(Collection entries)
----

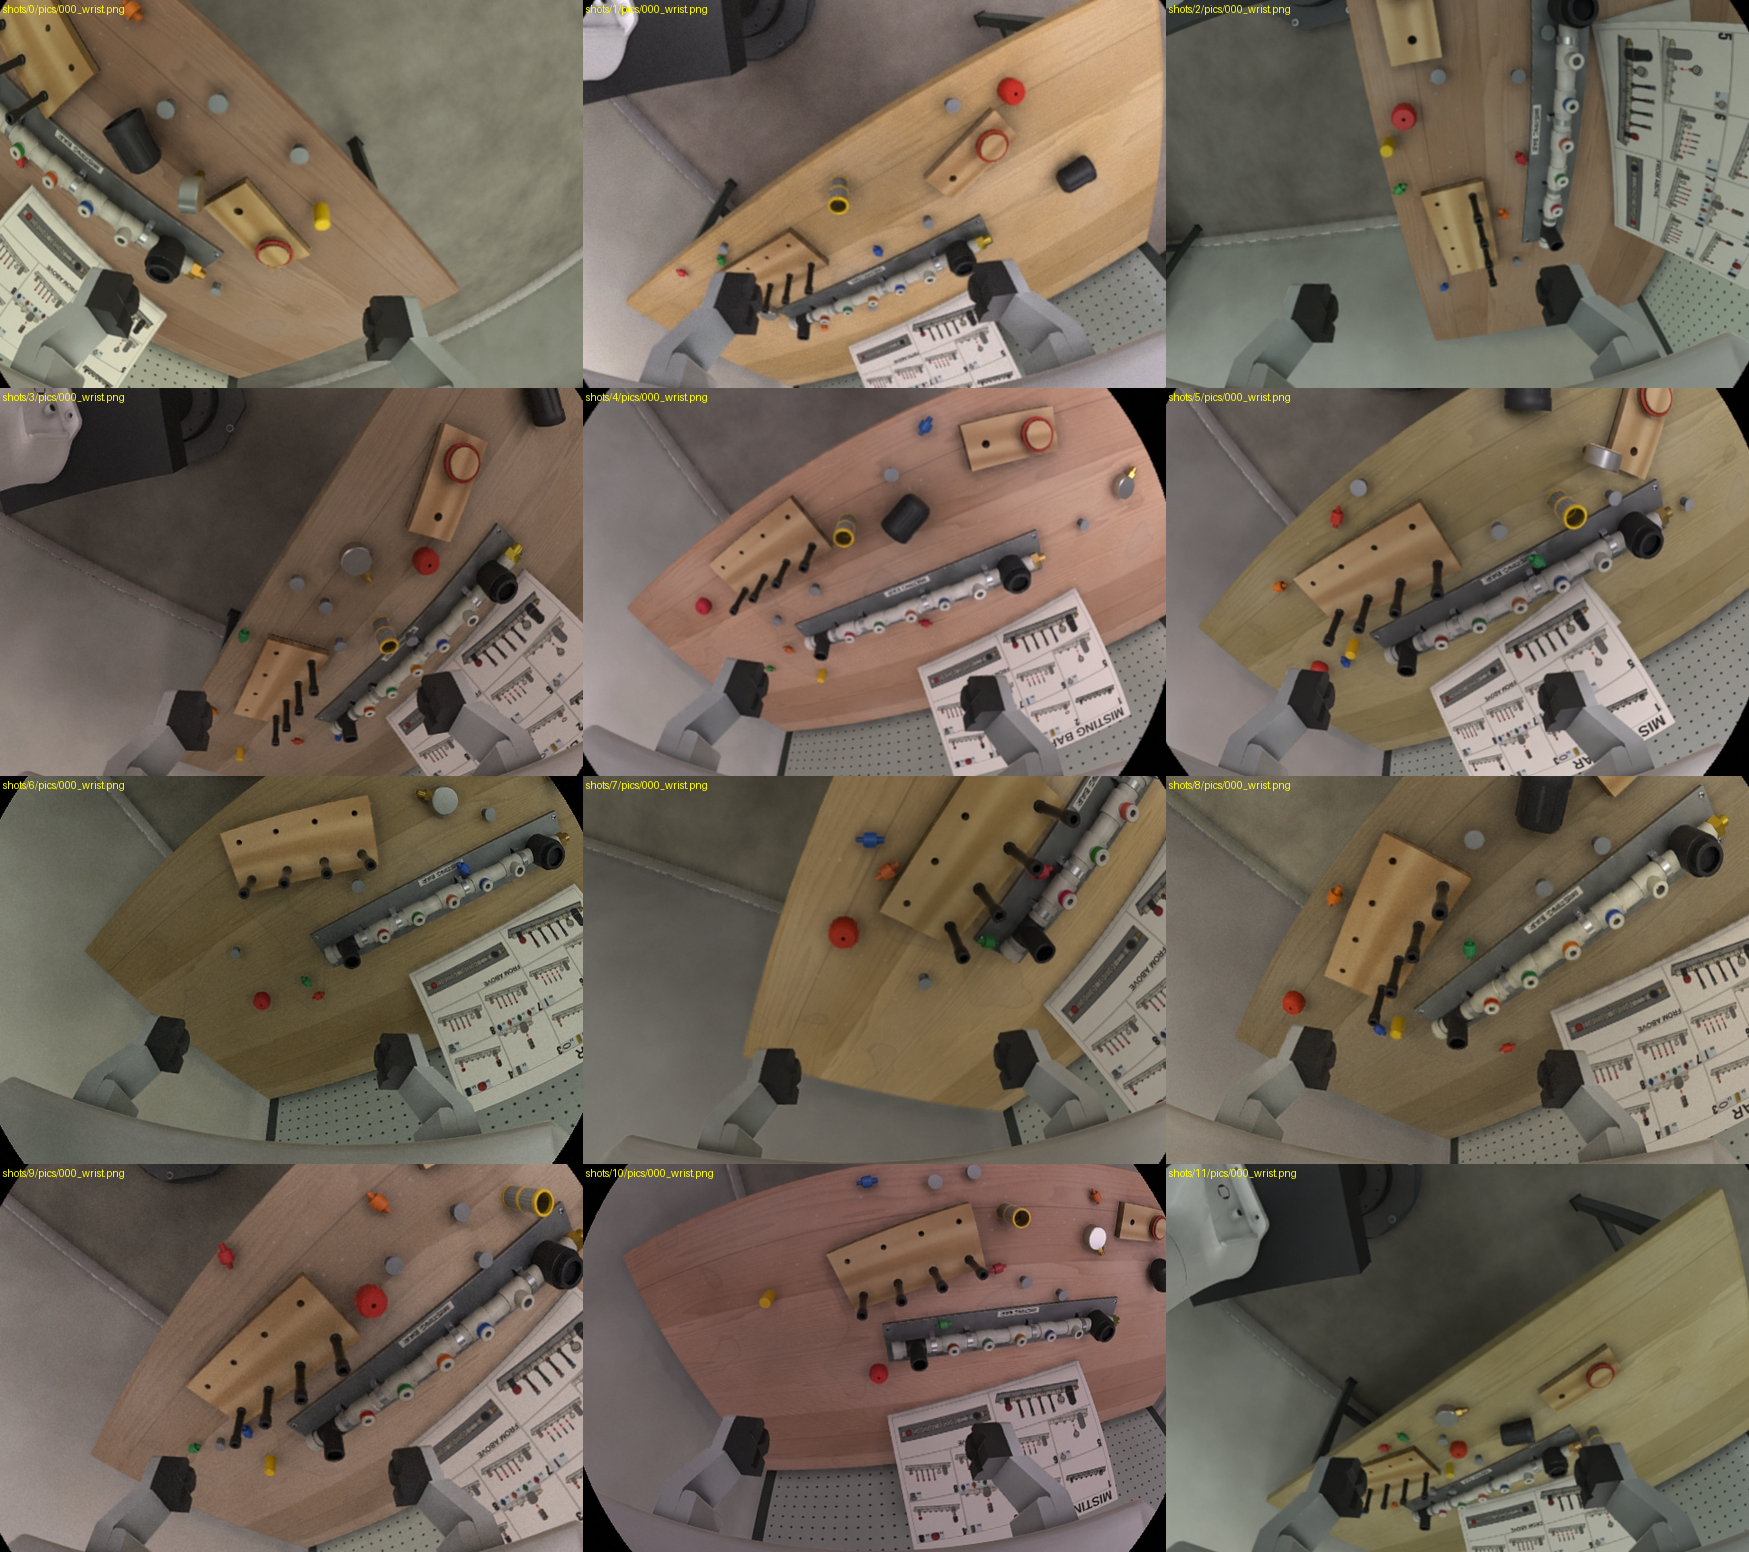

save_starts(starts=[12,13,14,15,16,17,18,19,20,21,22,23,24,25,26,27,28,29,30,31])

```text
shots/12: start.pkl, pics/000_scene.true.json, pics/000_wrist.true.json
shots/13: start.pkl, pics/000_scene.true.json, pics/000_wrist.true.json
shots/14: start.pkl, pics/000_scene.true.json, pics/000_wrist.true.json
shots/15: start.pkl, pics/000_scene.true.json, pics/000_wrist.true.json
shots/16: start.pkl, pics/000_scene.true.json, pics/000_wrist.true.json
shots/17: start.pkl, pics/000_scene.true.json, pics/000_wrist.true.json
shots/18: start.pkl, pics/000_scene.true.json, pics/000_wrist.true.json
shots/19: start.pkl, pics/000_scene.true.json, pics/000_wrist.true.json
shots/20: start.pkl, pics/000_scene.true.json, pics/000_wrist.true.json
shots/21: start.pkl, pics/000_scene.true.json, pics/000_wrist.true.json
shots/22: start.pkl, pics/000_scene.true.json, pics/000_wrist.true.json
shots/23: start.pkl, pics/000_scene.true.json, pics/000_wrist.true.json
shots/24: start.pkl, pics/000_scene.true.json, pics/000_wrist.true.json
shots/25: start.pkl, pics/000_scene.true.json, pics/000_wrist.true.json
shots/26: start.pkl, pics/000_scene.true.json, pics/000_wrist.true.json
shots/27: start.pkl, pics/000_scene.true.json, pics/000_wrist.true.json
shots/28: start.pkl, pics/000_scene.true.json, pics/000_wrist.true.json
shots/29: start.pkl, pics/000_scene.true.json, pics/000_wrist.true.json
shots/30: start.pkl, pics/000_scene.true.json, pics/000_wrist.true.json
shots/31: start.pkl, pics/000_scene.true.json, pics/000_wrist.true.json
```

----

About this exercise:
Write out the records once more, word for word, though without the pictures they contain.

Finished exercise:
save_starts(starts=[12,13,14,15,16,17,18,19,20,21,22,23,24,25,26,27,28,29,30,31])

```text
shots/12: start.pkl, pics/000_scene.true.json, pics/000_wrist.true.json
shots/13: start.pkl, pics/000_scene.true.json, pics/000_wrist.true.json
shots/14: start.pkl, pics/000_scene.true.json, pics/000_wrist.true.json
shots/15: start.pkl, pics/000_scene.true.json, pics/000_wrist.true.json
shots/16: start.pkl, pics/000_scene.true.json, pics/000_wrist.true.json
shots/17: start.pkl, pics/000_scene.true.json, pics/000_wrist.true.json
shots/18: start.pkl, pics/000_scene.true.json, pics/000_wrist.true.json
shots/19: start.pkl, pics/000_scene.true.json, pics/000_wrist.true.json
shots/20: start.pkl, pics/000_scene.true.json, pics/000_wrist.true.json
shots/21: start.pkl, pics/000_scene.true.json, pics/000_wrist.true.json
shots/22: start.pkl, pics/000_scene.true.json, pics/000_wrist.true.json
shots/23: start.pkl, pics/000_scene.true.json, pics/000_wrist.true.json
shots/24: start.pkl, pics/000_scene.true.json, pics/000_wrist.true.json
shots/25: start.pkl, pics/000_scene.true.json, pics/000_wrist.true.json
shots/26: start.pkl, pics/000_scene.true.json, pics/000_wrist.true.json
shots/27: start.pkl, pics/000_scene.true.json, pics/000_wrist.true.json
shots/28: start.pkl, pics/000_scene.true.json, pics/000_wrist.true.json
shots/29: start.pkl, pics/000_scene.true.json, pics/000_wrist.true.json
shots/30: start.pkl, pics/000_scene.true.json, pics/000_wrist.true.json
shots/31: start.pkl, pics/000_scene.true.json, pics/000_wrist.true.json
```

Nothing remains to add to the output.